Although there is one caveat. “I’m assuming people are rational,” he said—and by that he wasn’t meaning to pass judgment on the Trump insurgency. Rather, he said, “All I mean by rational is [that people] can rank the candidates: best, next best, and so forth.” (But as for Trumpism, he said: “I don’t understand it at all. No matter what your political position, he’s demonstrating no capacity. He just doesn’t make sense in any formulation.”)
Of course, Maskin’s hypothetical rankings, bumping Trump out of favor, involve imaginary numbers. But there’s hard data in an analysis of the primaries conducted by FairVote, a non-profit organization that has led the discussion on electoral reform since 1992, undaunted by the naysayers. “‘Oh, it’s never gonna happen.’ I’ve heard that so many times in my life. I was in a rock band and we never imagined we’d be on MTV,” said Krist Novoselic, chair of the FairVote board of directors, and the bassist and co-founder of Nirvana, in a recent FairVote trailer for its “Reform 2020” campaign. “So things turn around. I’m an optimist.”
Ranked choice voting is gradually gaining momentum. This spring, New York City Council’s agenda called for the State Legislature to enactment legislation allowing ranked choice voting for citywide primary elections.

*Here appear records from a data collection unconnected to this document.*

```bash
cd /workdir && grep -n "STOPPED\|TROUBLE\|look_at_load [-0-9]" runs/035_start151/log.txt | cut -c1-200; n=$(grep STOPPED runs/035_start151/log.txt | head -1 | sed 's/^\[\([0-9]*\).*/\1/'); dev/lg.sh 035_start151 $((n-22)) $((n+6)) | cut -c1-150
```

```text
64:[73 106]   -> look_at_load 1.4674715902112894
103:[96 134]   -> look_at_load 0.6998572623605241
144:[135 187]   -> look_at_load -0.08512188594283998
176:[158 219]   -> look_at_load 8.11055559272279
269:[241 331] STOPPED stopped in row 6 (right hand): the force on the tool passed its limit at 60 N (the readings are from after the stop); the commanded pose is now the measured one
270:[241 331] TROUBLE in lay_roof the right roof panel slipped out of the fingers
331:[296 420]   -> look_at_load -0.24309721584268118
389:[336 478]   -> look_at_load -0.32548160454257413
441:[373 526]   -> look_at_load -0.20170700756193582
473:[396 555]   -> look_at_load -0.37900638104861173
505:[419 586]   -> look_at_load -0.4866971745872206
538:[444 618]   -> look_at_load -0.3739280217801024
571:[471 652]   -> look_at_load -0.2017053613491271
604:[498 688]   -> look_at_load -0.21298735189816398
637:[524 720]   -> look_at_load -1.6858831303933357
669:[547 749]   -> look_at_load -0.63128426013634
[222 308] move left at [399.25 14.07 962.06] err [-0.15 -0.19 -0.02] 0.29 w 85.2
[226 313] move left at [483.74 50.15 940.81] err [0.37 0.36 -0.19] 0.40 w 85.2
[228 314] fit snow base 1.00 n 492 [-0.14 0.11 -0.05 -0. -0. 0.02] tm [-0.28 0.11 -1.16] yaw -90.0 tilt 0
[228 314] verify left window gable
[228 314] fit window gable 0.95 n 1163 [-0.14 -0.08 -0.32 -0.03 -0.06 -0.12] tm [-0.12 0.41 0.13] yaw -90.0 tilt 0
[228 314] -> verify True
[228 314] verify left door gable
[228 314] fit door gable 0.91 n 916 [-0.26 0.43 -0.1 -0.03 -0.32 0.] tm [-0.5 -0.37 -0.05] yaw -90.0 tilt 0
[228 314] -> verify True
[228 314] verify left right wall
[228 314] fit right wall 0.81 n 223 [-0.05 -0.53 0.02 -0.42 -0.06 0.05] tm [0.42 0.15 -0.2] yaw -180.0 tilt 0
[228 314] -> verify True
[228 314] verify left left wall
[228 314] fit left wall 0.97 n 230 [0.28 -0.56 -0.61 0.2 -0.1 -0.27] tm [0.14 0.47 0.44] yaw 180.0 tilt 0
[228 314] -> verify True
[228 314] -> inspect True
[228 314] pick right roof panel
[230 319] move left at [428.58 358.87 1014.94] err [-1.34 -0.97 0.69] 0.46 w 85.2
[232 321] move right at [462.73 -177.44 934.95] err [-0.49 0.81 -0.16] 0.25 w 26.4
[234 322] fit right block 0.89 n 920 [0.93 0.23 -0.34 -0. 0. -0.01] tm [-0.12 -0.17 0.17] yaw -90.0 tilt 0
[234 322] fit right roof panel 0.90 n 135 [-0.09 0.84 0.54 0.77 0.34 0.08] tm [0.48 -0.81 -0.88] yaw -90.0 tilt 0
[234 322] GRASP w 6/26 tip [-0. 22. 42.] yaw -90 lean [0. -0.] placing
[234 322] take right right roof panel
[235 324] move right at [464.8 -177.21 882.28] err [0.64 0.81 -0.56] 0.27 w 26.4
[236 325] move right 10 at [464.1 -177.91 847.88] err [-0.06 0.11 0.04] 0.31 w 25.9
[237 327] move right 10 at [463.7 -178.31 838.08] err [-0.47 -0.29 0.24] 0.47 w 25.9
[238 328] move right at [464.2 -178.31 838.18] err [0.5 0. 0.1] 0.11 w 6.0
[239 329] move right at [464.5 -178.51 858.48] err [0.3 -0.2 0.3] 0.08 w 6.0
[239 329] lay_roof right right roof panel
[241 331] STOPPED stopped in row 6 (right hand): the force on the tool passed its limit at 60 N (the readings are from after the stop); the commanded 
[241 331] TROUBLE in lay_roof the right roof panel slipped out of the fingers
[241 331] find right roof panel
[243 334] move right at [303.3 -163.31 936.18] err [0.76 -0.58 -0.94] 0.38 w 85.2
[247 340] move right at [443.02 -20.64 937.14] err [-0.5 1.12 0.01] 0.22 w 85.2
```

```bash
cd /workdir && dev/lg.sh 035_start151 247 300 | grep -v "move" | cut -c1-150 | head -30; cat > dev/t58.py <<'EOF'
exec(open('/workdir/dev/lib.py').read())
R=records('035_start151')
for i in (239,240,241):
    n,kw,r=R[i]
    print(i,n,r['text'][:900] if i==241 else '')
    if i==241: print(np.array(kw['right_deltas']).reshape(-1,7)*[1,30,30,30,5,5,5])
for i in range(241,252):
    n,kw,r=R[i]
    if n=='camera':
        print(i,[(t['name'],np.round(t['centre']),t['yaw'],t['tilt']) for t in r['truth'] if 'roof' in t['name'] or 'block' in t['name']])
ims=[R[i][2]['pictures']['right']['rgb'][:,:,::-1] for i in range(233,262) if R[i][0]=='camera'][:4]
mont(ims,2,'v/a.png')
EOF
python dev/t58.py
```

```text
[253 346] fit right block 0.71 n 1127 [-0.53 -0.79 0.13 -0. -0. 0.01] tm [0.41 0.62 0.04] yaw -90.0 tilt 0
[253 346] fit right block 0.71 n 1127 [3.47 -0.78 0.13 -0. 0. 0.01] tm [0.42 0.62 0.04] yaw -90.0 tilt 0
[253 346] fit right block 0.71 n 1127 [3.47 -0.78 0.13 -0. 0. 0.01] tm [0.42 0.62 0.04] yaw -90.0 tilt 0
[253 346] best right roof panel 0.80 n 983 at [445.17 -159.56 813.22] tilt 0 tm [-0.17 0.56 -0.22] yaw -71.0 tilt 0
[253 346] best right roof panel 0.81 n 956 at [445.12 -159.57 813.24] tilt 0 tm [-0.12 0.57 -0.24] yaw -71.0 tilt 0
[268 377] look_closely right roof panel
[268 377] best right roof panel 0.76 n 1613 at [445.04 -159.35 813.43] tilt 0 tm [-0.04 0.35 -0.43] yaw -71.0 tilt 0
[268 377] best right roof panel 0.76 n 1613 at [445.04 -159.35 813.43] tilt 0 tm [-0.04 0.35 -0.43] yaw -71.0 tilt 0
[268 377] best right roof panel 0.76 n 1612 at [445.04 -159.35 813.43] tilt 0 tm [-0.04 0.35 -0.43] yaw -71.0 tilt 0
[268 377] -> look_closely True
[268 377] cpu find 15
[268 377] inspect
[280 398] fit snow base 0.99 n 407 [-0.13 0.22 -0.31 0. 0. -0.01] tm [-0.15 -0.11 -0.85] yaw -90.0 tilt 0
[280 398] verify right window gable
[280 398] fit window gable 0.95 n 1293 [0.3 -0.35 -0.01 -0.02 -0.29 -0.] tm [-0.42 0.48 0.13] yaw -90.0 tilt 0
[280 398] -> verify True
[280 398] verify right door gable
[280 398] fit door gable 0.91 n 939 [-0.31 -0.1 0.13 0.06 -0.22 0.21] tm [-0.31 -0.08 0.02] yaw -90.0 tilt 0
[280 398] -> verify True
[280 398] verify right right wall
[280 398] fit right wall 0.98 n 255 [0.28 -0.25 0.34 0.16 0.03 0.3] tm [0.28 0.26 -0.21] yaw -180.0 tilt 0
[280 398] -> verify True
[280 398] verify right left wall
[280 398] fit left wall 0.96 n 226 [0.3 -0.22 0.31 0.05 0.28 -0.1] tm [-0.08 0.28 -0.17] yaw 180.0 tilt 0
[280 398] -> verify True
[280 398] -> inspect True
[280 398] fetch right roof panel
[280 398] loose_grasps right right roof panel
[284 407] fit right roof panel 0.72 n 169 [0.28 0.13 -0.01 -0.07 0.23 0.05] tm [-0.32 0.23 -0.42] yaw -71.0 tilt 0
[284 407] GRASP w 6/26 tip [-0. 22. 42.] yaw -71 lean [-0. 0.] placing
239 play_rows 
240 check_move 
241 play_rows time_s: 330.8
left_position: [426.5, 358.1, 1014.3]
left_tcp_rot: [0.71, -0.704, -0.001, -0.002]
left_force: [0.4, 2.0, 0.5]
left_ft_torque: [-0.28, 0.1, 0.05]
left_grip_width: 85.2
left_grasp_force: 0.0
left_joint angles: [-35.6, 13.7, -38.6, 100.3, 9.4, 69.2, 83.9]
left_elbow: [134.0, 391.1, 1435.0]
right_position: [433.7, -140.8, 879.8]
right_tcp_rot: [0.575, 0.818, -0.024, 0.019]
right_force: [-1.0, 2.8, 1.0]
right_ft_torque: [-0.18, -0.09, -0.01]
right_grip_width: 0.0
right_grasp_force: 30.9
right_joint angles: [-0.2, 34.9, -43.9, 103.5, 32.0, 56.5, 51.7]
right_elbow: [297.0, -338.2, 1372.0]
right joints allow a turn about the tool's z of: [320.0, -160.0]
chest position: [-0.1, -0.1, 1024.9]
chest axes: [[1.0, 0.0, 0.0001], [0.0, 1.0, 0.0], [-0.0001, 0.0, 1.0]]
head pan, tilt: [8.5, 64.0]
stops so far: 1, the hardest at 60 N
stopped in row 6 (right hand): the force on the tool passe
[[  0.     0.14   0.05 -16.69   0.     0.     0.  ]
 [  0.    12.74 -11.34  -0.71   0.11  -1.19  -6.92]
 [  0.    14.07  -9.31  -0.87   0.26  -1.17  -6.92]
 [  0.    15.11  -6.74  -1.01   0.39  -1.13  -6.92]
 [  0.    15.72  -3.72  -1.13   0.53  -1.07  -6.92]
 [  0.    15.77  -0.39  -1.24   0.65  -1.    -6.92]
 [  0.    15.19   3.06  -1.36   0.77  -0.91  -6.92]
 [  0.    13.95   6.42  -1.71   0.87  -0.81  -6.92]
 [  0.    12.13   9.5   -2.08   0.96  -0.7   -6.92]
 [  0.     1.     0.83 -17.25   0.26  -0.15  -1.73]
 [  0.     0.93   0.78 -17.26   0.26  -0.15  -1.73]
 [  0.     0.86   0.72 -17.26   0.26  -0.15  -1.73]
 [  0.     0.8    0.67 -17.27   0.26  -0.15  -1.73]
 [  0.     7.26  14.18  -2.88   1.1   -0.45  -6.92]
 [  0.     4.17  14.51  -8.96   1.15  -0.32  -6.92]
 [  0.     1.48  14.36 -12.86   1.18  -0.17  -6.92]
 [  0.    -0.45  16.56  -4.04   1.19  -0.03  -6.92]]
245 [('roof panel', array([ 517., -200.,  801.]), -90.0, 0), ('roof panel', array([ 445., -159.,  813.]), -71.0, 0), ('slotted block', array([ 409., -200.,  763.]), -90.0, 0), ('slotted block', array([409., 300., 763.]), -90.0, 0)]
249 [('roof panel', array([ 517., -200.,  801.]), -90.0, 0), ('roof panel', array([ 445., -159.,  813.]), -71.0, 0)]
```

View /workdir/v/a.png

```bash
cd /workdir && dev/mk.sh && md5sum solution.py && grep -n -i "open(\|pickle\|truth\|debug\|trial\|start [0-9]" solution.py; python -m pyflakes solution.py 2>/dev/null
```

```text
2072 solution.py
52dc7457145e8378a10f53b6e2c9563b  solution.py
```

On November 8, the option of a statewide ranked choice voting system will be on the ballot as a referendum question in Maine. And those Republican primary numbers, run though ranked choice system, support a certain optimism. “If the GOP had used majority rule, Republican voters would have benefited because they could have expressed themselves more fully,” said Maskin. “And the party would have benefited because voters themselves might well have stopped Trump early on, before he built up momentum.”
Maybe next time.
Meanwhile, there is small comfort to be found in a later essay by Condorcet, Sketch for a Historical Picture of the Progress of the Human Spirit, written while he was on the run during the French Revolution and published posthumously in 1794. Therein Condorcet notes the importance of “savoir ignorer” — “knowing how not to know, in the end, what it is still, what it always will be impossible to understand.”
Siobhan Roberts is a science writer based in Toronto. Her latest book is Genius At Play: The Curious Mind of John Horton Conway.
Top photo: Shutterstock.
We actually had a referendum on something similar to this in the UK a few years ago. Unfortunately, people voted No.
My local Pacifica station uses a ranking system to pick board members.
I’ve always been thinking for all forms of votes with more options than yes/no that instead of picking your #1 favourite, you should make a ranking which is then evaluated over all candidates. It would also help alleviate the problem with those wasted votes for less popular candidates. If you #1 only gets a few %, and it becomes a very close race between what would be your #2 and #3, you’d rather have your #2 pick actually count. This is why some people also vote tactically and don’t give their one and only vote to their actual favourite, but rather whom they consider the lesser evil among the candidates most likely to win. Rankings would implement those tactical votes as an actual feature while still allowing to pick your actual favourite as #1.
Australia has had preferential voting, which is what you seem to be advocating, for a hundred years now. I don’t know why others don’t use it.